現在、先進国から通常の為替フォワードを取引するのが困難であり、NDFの形で取引する通貨(ノンデリバラブル通貨)は以下の通り。

アジア:
CNY(中国人民元)
IDR(インドネシアルピア)
INR(インドルピー)
KRW(韓国ウォン)
MYR(マレーシアリンギット)
PHP(フィリピンペソ)
TWD(台湾ドル)
VND(ベトナムドン)

中東・アフリカ:
EGP(エジプトポンド)
KZT(カザフスタンテンゲ)
NGN(ナイジェリアナイラ)

中南米:
ARS(アルゼンチンペソ)
BRL(ブラジルレアル)
CLP(チリペソ)
COP(コロンビアペソ)
CRC(コスタリカコロン)
GTQ(グアテマラケツァル)
PEN(ヌエボ・ソル)(ペルー)
SRD(スリナムドル)
UYU(ウルグアイペソ)
VEF(ボリバル・ソベラノ)(ベネズエラ)

以下を参照。
https://en.wikipedia.org/wiki/Non-deliverable_forward

2.2 NDS (Non-Deliverable Swap)

NDFは、差金決済型の為替フォワードであった。
同様に、NDSは差金決済型の通貨スワップである。

NDSでは、USDの変動金利(LIBOR3MやLIBOR6M)と、ノンデリバラブル通貨の固定金利を定期的に交換し、満期に元本交換が行われる。

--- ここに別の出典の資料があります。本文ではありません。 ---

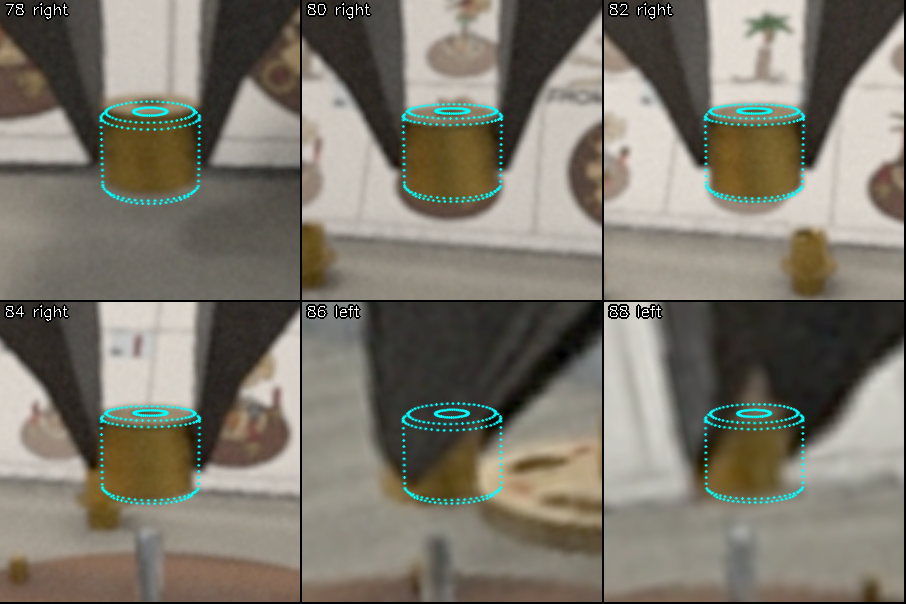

しかしキャッシュフローはいずれも、ノンデリバラブル通貨をUSDに倒して、USD建てで求めた受け払いの差額を決済する。通常の(差金決済ではなく現物決済の)通貨スワップでは、満期日だけではなく取引開始日のSpotラグ(たいてい2営業日)後にも元本交換が発生するが、NDSでは発生しない。

NDSは、ノンデリバラブル通貨のUSD担保ディスカウントカーブ構築において、1年以上などの長期グリッドに用いる。実際にエマージング通貨のスワップを評価するうえで必要になるイールドカーブは、多くの場合、このUSD担保ディスカウントカーブ、およびそれを用いて構築するJPY担保ディスカウントカーブである。

2.3 NDIRS (Non-Deliverable Interest Rate Swap)

NDIRSは、差金決済型の金利スワップである。NDSはUSDの変動金利とノンデリバラブル通貨の固定金利の交換を差金決済で行うが、NDIRSはノンデリバラブル通貨の変動金利と固定金利の交換を差金決済で行う。変動金利は、現地独自のIBOR(Local IBOR)である。ここで、IBORとは銀行間金利をもとに算出される変動金利指標のこと。Local IBORとはJPYだとTIBOR、EURだとEURIBORのことである。

エマージング通貨の多くは現地独自のIBORを持たないか、あるいはIBORがあってもそれを参照する金利スワップが広く取引されていない。しかし一部のエマージング通貨では、NDSのようにUSDを介在させることなく、現地独自のIBORを参照する金利スワップが取引されている。

NDIRSは、ノンデリバラブル通貨のIBORプロジェクションカーブ構築に用いる。IBORプロジェクションカーブはIBORを参照するスワップの変動金利(の期待値)を求めるのに使う。しかし実際には、エマージング通貨でよく取引されるのは通貨スワップだが、エマージング通貨Legは固定金利の場合が多い。このため、IBORプロジェクションカーブが評価に必要となるケースはまれである(プロジェクションカーブは将来に確定する変動金利の期待値を求めるのに使うことを思い出そう)。